В 1903 году, только что окончив гимназию, я уехал в Болгарию. Это был год знаменитого "Македонского восстания".
Был я в Адрианополе. Был в Софии.
Болгария и София были переполнены "беженцами" из Македонии, оборванными, голодными, исстрадавшимися женщинами и детьми, принесшими с собой атмосферу неистовых, безумных жестокостей турецких дикарей над македонскими болгарами. Я не видел в Болгарии ни одного улыбающегося лица. Вся страна точно застыла в общей народной скорби.
Помню, была траурная манифестация в честь четырёх болгарских студентов-добровольцев, замученных турками в Македонии. Несли портреты мучеников-героев, а сзади них шла несметная толпа народа с тихим похоронным пением. Процессия прошла по всем улицам Софии, и всюду из магазинов и домов выходили навстречу люди, обнажали головы и присоединялись к ней. Я видел строгие, застывшие лица и глаза, полные слёз. Болгарский народ плакал, вспоминая свою многострадальную историю, и горел чувством отмщения исконному врагу -- Турции...
В Адрианополе я видел холодную ненависть, трусливую подозрительность и мрачное, кровавое зарево болгарского неба.
На вокзале меня повели к седому турку, который в громадную книгу записывал: зачем прибыл в город. Ночь, проведённая в гостинице при вокзале, останется навсегда одной из самых тяжёлых. Дважды я должен был давать объяснения о цели своего приезда. И чувствовать себя на волоске от ареста чиновником, с нескрываемой ненавистью смотревшим на "русского туриста".
Утром длинный путь до города и всюду подозрительные взгляды, жестокие и ненавистные, а в одном месте бессмысленное, дикое избиение, на моих глазах, проводника болгарина.
Страдающая Болгария и неистово-злобная Турция -- вот два непримиримых врага, ярко запечатлевшихся в моём сознании.
Я был в Софии и видел на улицах болгарской столицы "беженцев" из Македонии -- измученных стариков, оборванных женщин и детей, полуголодную, испуганную толпу, -- бежавших от страшной турецкой резни, перед которой, в конце концов, бледнеют "немецкие зверства".
Турки подавляли "македонское восстание".
На площадях и на улицах Софии стояли, жались к друг другу, не зная, куда идти и что делать, македонские болгары, на лицах которых запечатлелся весь только что пережитый ужас.
Турки загоняли болгар в храмы и поджигали их.

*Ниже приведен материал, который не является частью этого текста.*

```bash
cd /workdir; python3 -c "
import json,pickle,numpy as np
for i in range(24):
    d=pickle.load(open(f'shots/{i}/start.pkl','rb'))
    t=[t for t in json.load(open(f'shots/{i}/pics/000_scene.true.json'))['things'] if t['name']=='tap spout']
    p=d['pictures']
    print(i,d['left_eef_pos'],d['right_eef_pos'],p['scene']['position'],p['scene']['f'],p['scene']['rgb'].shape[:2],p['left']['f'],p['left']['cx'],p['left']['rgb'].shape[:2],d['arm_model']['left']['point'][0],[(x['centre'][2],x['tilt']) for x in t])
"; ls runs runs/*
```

Вырезали до последнего болгарские селения. Истязали, издевались, мучили и оскверняли всё, что попадалось на пути. Более жгучей, непримиримой ненависти, чем болгары питали к туркам, нельзя себе представить. Десятки лет на глазах братьев, отцов и матерей турки систематически терзали болгар. И те не могли ни помочь, ни отомстить. Эти муки скрытого гнева и ненависти были основным национальным чувством.
На площадях стояли, как загнанное стадо, измученные люди, а цвет болгарской молодёжи шёл туда, в Македонию, почти на верную смерть, в страшные мучения во имя освобождения страны от ненавистного, кровавого ига.
Вспоминается мне траурная манифестация.
Четыре болгарских студента были убиты в Македонии. Известие об этом в траурных рамах было развешано по всем улицам. К вечеру, когда вся София уже знала об этом, по городу двинулась процессия.
Впереди несли портреты павших героев, а за ними шла тысячная толпа. Из всех домов навстречу выходили люди, обнажали головы и присоединялись к толпе. И вот кто-то запел. Очень тихо. Должно быть, похоронную песню.
Сколько бы ни прошло лет, это впечатление останется для меня навсегда самым ярким, как глубокое выражение народного горя. Я не видал человека, у которого не было бы в глазах слёз. Плакали все: и старики, и мальчики, и женщины, и взрослая молодёжь. Плакали тихо, без истерики. Как плачет не острое горе, а тяжкая, безысходная скорбь.
Медленно шла процессия, росла и росла толпа. Распахивались двери домов, выходили новые люди. Казалось, не только весь город -- весь народ поёт похоронную песню. Оплакивает не только героев, павших за освобождение страны, но и всех убитых, обесчещенных, замученных за долгую многострадальную историю болгарского народа...
Дней через пять после своего отъезда я сидел в маленьком грязном номере "Русской" гостиницы в Софии и писал следующее письмо:
"Завтра я отправляюсь с отрядом инсургентов к сербской границе. Турки задерживают всех подозрительных людей, и потому мы перейдём границу пешком. В начале декабря здесь устанавливается очень суровая зима, и тогда всякая деятельность временно прекращается, таким образом, если до февраля я не возвращусь, значит, я не вернусь вовсе".